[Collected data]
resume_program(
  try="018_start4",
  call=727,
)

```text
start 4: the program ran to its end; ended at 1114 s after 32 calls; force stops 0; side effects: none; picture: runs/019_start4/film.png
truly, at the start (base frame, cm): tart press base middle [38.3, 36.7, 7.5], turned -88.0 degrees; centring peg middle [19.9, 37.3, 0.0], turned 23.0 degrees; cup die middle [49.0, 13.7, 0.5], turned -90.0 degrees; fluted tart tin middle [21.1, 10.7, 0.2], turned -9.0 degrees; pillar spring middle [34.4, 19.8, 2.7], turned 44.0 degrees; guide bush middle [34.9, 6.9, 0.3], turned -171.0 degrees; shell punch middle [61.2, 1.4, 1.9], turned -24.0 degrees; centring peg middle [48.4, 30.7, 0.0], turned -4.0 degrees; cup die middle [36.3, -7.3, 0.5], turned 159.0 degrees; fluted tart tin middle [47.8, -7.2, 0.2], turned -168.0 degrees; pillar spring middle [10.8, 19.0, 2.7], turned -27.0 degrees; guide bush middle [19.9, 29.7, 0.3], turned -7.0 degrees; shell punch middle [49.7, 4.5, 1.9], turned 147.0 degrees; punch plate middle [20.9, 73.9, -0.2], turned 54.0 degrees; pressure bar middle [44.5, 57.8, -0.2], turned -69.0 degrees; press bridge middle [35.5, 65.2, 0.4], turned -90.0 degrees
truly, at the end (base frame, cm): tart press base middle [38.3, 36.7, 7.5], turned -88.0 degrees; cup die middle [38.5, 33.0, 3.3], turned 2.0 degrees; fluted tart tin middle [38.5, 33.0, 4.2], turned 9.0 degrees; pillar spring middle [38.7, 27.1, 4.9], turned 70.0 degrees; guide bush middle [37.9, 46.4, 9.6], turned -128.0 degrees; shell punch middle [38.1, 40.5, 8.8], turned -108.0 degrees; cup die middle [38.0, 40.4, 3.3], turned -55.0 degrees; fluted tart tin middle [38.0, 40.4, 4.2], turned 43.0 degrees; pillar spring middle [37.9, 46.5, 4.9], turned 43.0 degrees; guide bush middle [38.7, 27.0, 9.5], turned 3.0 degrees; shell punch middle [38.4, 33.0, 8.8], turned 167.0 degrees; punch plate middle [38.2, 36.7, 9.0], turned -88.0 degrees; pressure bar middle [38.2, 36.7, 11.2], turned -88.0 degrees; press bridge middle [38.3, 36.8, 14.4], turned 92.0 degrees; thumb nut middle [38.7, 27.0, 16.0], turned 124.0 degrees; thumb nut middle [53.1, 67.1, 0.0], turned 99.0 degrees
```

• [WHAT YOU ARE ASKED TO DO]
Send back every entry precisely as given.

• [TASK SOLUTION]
resume_program(
  try="018_start4",
  call=727,
)

```text
start 4: the program ran to its end; ended at 1114 s after 32 calls; force stops 0; side effects: none; picture: runs/019_start4/film.png
truly, at the start (base frame, cm): tart press base middle [38.3, 36.7, 7.5], turned -88.0 degrees; centring peg middle [19.9, 37.3, 0.0], turned 23.0 degrees; cup die middle [49.0, 13.7, 0.5], turned -90.0 degrees; fluted tart tin middle [21.1, 10.7, 0.2], turned -9.0 degrees; pillar spring middle [34.4, 19.8, 2.7], turned 44.0 degrees; guide bush middle [34.9, 6.9, 0.3], turned -171.0 degrees; shell punch middle [61.2, 1.4, 1.9], turned -24.0 degrees; centring peg middle [48.4, 30.7, 0.0], turned -4.0 degrees; cup die middle [36.3, -7.3, 0.5], turned 159.0 degrees; fluted tart tin middle [47.8, -7.2, 0.2], turned -168.0 degrees; pillar spring middle [10.8, 19.0, 2.7], turned -27.0 degrees; guide bush middle [19.9, 29.7, 0.3], turned -7.0 degrees; shell punch middle [49.7, 4.5, 1.9], turned 147.0 degrees; punch plate middle [20.9, 73.9, -0.2], turned 54.0 degrees; pressure bar middle [44.5, 57.8, -0.2], turned -69.0 degrees; press bridge middle [35.5, 65.2, 0.4], turned -90.0 degrees
truly, at the end (base frame, cm): tart press base middle [38.3, 36.7, 7.5], turned -88.0 degrees; cup die middle [38.5, 33.0, 3.3], turned 2.0 degrees; fluted tart tin middle [38.5, 33.0, 4.2], turned 9.0 degrees; pillar spring middle [38.7, 27.1, 4.9], turned 70.0 degrees; guide bush middle [37.9, 46.4, 9.6], turned -128.0 degrees; shell punch middle [38.1, 40.5, 8.8], turned -108.0 degrees; cup die middle [38.0, 40.4, 3.3], turned -55.0 degrees; fluted tart tin middle [38.0, 40.4, 4.2], turned 43.0 degrees; pillar spring middle [37.9, 46.5, 4.9], turned 43.0 degrees; guide bush middle [38.7, 27.0, 9.5], turned 3.0 degrees; shell punch middle [38.4, 33.0, 8.8], turned 167.0 degrees; punch plate middle [38.2, 36.7, 9.0], turned -88.0 degrees; pressure bar middle [38.2, 36.7, 11.2], turned -88.0 degrees; press bridge middle [38.3, 36.8, 14.4], turned 92.0 degrees; thumb nut middle [38.7, 27.0, 16.0], turned 124.0 degrees; thumb nut middle [53.1, 67.1, 0.0], turned 99.0 degrees
```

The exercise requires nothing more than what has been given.